After ten minutes without another flicker at all, the power constant again, a thought of the Fatherhood spills into my head. It’s Father Gold as always:

            “And God knows every accumulation of sin. Sin builds upon sin, such that a man who touches metal once is condemned, but a man who does it twice is doubly condemned. Only true repentance can restore the first man, and, following that, only a repentance twice as true can restore the second. Both have separately fallen away from God, but their distance from him is not the same.”

            I say it out loud as I think it because I want to ask her about it.

            “What do you think he meant—twice as true?” I say. “How could one person ask for forgiveness truthfully, and another twice as truthfully? I mean, how can something be twice as true?”

            “I think he must mean that truth is a quantity,” she says. “It’s funny you bring that up—I’ve heard it so many times too, but never thought about it. But it’s exactly what’s happening now—we’re walking on metal. Each step piles on an additional sin, doesn’t it? We’re going to need a lot of truth to get out of this one.”

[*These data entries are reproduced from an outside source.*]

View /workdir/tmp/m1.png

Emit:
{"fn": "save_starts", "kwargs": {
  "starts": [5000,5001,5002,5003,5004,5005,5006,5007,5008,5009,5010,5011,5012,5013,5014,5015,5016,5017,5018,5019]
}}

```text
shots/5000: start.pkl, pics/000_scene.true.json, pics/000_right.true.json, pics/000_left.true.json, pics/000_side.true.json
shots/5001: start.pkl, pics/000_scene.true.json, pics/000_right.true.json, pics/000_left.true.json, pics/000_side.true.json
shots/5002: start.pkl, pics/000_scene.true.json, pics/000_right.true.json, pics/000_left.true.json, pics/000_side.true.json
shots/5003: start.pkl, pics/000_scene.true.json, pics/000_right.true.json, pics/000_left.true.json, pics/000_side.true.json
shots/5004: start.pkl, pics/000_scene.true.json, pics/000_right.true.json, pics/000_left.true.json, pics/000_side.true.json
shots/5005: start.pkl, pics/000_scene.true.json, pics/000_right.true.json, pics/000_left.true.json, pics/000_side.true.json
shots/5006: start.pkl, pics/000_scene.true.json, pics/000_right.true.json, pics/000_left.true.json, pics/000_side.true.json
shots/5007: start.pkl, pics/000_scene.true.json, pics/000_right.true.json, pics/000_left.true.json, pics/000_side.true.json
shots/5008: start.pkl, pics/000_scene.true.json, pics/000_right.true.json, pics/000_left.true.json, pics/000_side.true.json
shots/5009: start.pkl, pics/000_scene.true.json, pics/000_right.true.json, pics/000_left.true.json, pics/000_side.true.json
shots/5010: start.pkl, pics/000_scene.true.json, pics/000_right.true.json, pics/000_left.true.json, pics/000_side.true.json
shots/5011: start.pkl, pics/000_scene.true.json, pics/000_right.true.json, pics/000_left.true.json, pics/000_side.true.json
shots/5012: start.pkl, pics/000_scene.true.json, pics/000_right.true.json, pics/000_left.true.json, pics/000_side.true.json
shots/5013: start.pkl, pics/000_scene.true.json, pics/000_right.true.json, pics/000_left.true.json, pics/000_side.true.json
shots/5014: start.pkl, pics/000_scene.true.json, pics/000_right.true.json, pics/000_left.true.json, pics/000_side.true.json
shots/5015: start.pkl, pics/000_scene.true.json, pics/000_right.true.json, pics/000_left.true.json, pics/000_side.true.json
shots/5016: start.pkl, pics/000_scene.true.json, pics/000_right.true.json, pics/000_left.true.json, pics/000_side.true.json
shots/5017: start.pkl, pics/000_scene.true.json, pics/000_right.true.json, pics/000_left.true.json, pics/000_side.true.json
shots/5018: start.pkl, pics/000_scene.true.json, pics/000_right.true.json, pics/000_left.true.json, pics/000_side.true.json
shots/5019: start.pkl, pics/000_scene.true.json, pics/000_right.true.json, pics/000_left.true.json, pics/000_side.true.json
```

            “And the music is coming from metal and electricity, isn’t it? So each note we hear adds on more sin,” I play along.

            “But seriously, you’re right—what does that mean? If he was right, if truth is a quantity, then there must be amounts of truth in everything.”

            “That’s what you’ve always been after, isn’t it?” I say. “The most amount of truth you can find?”

            “It’s exactly what
we’re
after. And it’s going to be down this tunnel somewhere.”

            “But what do we do with it?” I say, coming back again to the idea that discovering the truth, just for ourselves, means nothing unless we can do something with it.

            “We make the whole world repent for its lies. For trying to cover up the history of what humanity really was. Everything before the Wipe, gone, like it never existed or mattered. Replaced by their dogma. That’s the only real sin.”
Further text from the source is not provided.